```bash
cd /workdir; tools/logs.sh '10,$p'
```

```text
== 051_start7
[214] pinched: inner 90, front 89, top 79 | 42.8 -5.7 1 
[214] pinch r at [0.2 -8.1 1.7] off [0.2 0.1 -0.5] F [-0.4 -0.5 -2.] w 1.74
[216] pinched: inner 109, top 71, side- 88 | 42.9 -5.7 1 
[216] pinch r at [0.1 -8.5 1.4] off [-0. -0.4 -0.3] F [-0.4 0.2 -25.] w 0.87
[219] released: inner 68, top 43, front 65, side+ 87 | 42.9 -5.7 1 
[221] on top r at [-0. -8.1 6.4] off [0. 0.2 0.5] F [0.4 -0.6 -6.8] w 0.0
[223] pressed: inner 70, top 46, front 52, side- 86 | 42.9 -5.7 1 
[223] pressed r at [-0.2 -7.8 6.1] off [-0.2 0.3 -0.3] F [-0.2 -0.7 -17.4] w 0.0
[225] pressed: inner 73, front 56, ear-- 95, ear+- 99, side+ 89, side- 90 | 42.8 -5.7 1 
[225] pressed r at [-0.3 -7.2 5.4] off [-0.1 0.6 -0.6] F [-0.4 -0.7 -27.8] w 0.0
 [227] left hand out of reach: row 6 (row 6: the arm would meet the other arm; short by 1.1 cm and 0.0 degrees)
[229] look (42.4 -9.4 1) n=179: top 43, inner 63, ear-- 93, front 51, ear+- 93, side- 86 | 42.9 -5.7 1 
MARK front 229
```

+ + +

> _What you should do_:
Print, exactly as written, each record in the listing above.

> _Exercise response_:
```bash
cd /workdir; tools/logs.sh '10,$p'
```

```text
== 051_start7
[214] pinched: inner 90, front 89, top 79 | 42.8 -5.7 1 
[214] pinch r at [0.2 -8.1 1.7] off [0.2 0.1 -0.5] F [-0.4 -0.5 -2.] w 1.74
[216] pinched: inner 109, top 71, side- 88 | 42.9 -5.7 1 
[216] pinch r at [0.1 -8.5 1.4] off [-0. -0.4 -0.3] F [-0.4 0.2 -25.] w 0.87
[219] released: inner 68, top 43, front 65, side+ 87 | 42.9 -5.7 1 
[221] on top r at [-0. -8.1 6.4] off [0. 0.2 0.5] F [0.4 -0.6 -6.8] w 0.0
[223] pressed: inner 70, top 46, front 52, side- 86 | 42.9 -5.7 1 
[223] pressed r at [-0.2 -7.8 6.1] off [-0.2 0.3 -0.3] F [-0.2 -0.7 -17.4] w 0.0
[225] pressed: inner 73, front 56, ear-- 95, ear+- 99, side+ 89, side- 90 | 42.8 -5.7 1 
[225] pressed r at [-0.3 -7.2 5.4] off [-0.1 0.6 -0.6] F [-0.4 -0.7 -27.8] w 0.0
 [227] left hand out of reach: row 6 (row 6: the arm would meet the other arm; short by 1.1 cm and 0.0 degrees)
[229] look (42.4 -9.4 1) n=179: top 43, inner 63, ear-- 93, front 51, ear+- 93, side- 86 | 42.9 -5.7 1 
MARK front 229
```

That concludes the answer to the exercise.